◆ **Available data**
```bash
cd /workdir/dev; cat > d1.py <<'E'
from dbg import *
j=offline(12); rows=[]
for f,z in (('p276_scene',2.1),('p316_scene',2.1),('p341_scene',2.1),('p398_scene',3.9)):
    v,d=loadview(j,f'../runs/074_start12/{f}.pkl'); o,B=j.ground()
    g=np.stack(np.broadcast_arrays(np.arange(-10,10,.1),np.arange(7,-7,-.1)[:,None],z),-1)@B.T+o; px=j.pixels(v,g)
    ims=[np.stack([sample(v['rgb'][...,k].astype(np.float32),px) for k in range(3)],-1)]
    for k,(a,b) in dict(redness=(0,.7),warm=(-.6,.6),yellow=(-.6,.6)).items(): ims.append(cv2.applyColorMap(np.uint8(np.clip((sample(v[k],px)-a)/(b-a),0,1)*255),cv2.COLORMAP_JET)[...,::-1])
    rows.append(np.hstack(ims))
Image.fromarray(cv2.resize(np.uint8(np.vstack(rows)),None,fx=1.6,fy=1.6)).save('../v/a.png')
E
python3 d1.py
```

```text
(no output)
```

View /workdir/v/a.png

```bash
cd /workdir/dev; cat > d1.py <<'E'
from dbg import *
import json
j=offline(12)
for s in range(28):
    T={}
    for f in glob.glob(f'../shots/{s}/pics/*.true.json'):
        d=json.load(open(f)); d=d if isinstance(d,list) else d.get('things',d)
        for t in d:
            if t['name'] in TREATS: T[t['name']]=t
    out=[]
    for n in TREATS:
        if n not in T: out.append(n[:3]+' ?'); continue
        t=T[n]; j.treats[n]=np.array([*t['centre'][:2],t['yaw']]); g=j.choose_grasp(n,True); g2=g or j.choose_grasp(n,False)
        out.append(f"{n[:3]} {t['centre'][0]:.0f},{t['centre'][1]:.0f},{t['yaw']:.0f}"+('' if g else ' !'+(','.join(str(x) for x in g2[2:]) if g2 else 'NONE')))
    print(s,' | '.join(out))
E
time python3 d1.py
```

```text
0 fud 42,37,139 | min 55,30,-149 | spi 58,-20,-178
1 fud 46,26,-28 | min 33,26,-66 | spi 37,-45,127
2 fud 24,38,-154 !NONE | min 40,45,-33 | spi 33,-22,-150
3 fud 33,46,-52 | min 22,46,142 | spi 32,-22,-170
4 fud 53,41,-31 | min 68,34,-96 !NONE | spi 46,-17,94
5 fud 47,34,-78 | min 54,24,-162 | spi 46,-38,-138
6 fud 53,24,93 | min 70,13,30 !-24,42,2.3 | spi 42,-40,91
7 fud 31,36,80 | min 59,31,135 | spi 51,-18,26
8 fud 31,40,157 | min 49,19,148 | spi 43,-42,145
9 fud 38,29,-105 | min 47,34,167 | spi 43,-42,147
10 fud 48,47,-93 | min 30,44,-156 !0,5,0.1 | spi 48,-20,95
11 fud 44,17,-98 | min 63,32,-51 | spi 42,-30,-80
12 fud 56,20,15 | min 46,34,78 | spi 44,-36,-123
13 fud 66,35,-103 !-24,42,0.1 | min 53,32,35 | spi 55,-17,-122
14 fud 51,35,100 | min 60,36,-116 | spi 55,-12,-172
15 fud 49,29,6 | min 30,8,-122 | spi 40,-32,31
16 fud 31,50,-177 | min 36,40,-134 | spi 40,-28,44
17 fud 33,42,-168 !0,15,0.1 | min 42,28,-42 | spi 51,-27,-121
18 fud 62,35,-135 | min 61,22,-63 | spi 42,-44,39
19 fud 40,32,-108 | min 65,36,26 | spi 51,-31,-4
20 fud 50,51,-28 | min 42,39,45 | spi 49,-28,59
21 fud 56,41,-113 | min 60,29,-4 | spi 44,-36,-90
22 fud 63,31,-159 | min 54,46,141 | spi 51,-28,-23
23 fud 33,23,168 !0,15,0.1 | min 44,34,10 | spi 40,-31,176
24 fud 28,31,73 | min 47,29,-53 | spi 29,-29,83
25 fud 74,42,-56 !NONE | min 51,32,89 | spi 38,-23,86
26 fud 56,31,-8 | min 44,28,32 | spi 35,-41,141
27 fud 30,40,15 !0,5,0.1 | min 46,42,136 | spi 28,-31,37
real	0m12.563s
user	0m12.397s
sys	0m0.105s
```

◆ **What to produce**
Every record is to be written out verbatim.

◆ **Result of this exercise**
```bash
cd /workdir/dev; cat > d1.py <<'E'
from dbg import *
j=offline(12); rows=[]
for f,z in (('p276_scene',2.1),('p316_scene',2.1),('p341_scene',2.1),('p398_scene',3.9)):
    v,d=loadview(j,f'../runs/074_start12/{f}.pkl'); o,B=j.ground()
    g=np.stack(np.broadcast_arrays(np.arange(-10,10,.1),np.arange(7,-7,-.1)[:,None],z),-1)@B.T+o; px=j.pixels(v,g)
    ims=[np.stack([sample(v['rgb'][...,k].astype(np.float32),px) for k in range(3)],-1)]
    for k,(a,b) in dict(redness=(0,.7),warm=(-.6,.6),yellow=(-.6,.6)).items(): ims.append(cv2.applyColorMap(np.uint8(np.clip((sample(v[k],px)-a)/(b-a),0,1)*255),cv2.COLORMAP_JET)[...,::-1])
    rows.append(np.hstack(ims))
Image.fromarray(cv2.resize(np.uint8(np.vstack(rows)),None,fx=1.6,fy=1.6)).save('../v/a.png')
E
python3 d1.py
```

```text
(no output)
```

View /workdir/v/a.png

```bash
cd /workdir/dev; cat > d1.py <<'E'
from dbg import *
import json
j=offline(12)
for s in range(28):
    T={}
    for f in glob.glob(f'../shots/{s}/pics/*.true.json'):
        d=json.load(open(f)); d=d if isinstance(d,list) else d.get('things',d)
        for t in d:
            if t['name'] in TREATS: T[t['name']]=t
    out=[]
    for n in TREATS:
        if n not in T: out.append(n[:3]+' ?'); continue
        t=T[n]; j.treats[n]=np.array([*t['centre'][:2],t['yaw']]); g=j.choose_grasp(n,True); g2=g or j.choose_grasp(n,False)
        out.append(f"{n[:3]} {t['centre'][0]:.0f},{t['centre'][1]:.0f},{t['yaw']:.0f}"+('' if g else ' !'+(','.join(str(x) for x in g2[2:]) if g2 else 'NONE')))
    print(s,' | '.join(out))
E
time python3 d1.py
```

```text
0 fud 42,37,139 | min 55,30,-149 | spi 58,-20,-178
1 fud 46,26,-28 | min 33,26,-66 | spi 37,-45,127
2 fud 24,38,-154 !NONE | min 40,45,-33 | spi 33,-22,-150
3 fud 33,46,-52 | min 22,46,142 | spi 32,-22,-170
4 fud 53,41,-31 | min 68,34,-96 !NONE | spi 46,-17,94
5 fud 47,34,-78 | min 54,24,-162 | spi 46,-38,-138
6 fud 53,24,93 | min 70,13,30 !-24,42,2.3 | spi 42,-40,91
7 fud 31,36,80 | min 59,31,135 | spi 51,-18,26
8 fud 31,40,157 | min 49,19,148 | spi 43,-42,145
9 fud 38,29,-105 | min 47,34,167 | spi 43,-42,147
10 fud 48,47,-93 | min 30,44,-156 !0,5,0.1 | spi 48,-20,95
11 fud 44,17,-98 | min 63,32,-51 | spi 42,-30,-80
12 fud 56,20,15 | min 46,34,78 | spi 44,-36,-123
13 fud 66,35,-103 !-24,42,0.1 | min 53,32,35 | spi 55,-17,-122
14 fud 51,35,100 | min 60,36,-116 | spi 55,-12,-172
15 fud 49,29,6 | min 30,8,-122 | spi 40,-32,31
16 fud 31,50,-177 | min 36,40,-134 | spi 40,-28,44
17 fud 33,42,-168 !0,15,0.1 | min 42,28,-42 | spi 51,-27,-121
18 fud 62,35,-135 | min 61,22,-63 | spi 42,-44,39
19 fud 40,32,-108 | min 65,36,26 | spi 51,-31,-4
20 fud 50,51,-28 | min 42,39,45 | spi 49,-28,59
21 fud 56,41,-113 | min 60,29,-4 | spi 44,-36,-90
22 fud 63,31,-159 | min 54,46,141 | spi 51,-28,-23
23 fud 33,23,168 !0,15,0.1 | min 44,34,10 | spi 40,-31,176
24 fud 28,31,73 | min 47,29,-53 | spi 29,-29,83
25 fud 74,42,-56 !NONE | min 51,32,89 | spi 38,-23,86
26 fud 56,31,-8 | min 44,28,32 | spi 35,-41,141
27 fud 30,40,15 !0,5,0.1 | min 46,42,136 | spi 28,-31,37
real	0m12.563s
user	0m12.397s
sys	0m0.105s
```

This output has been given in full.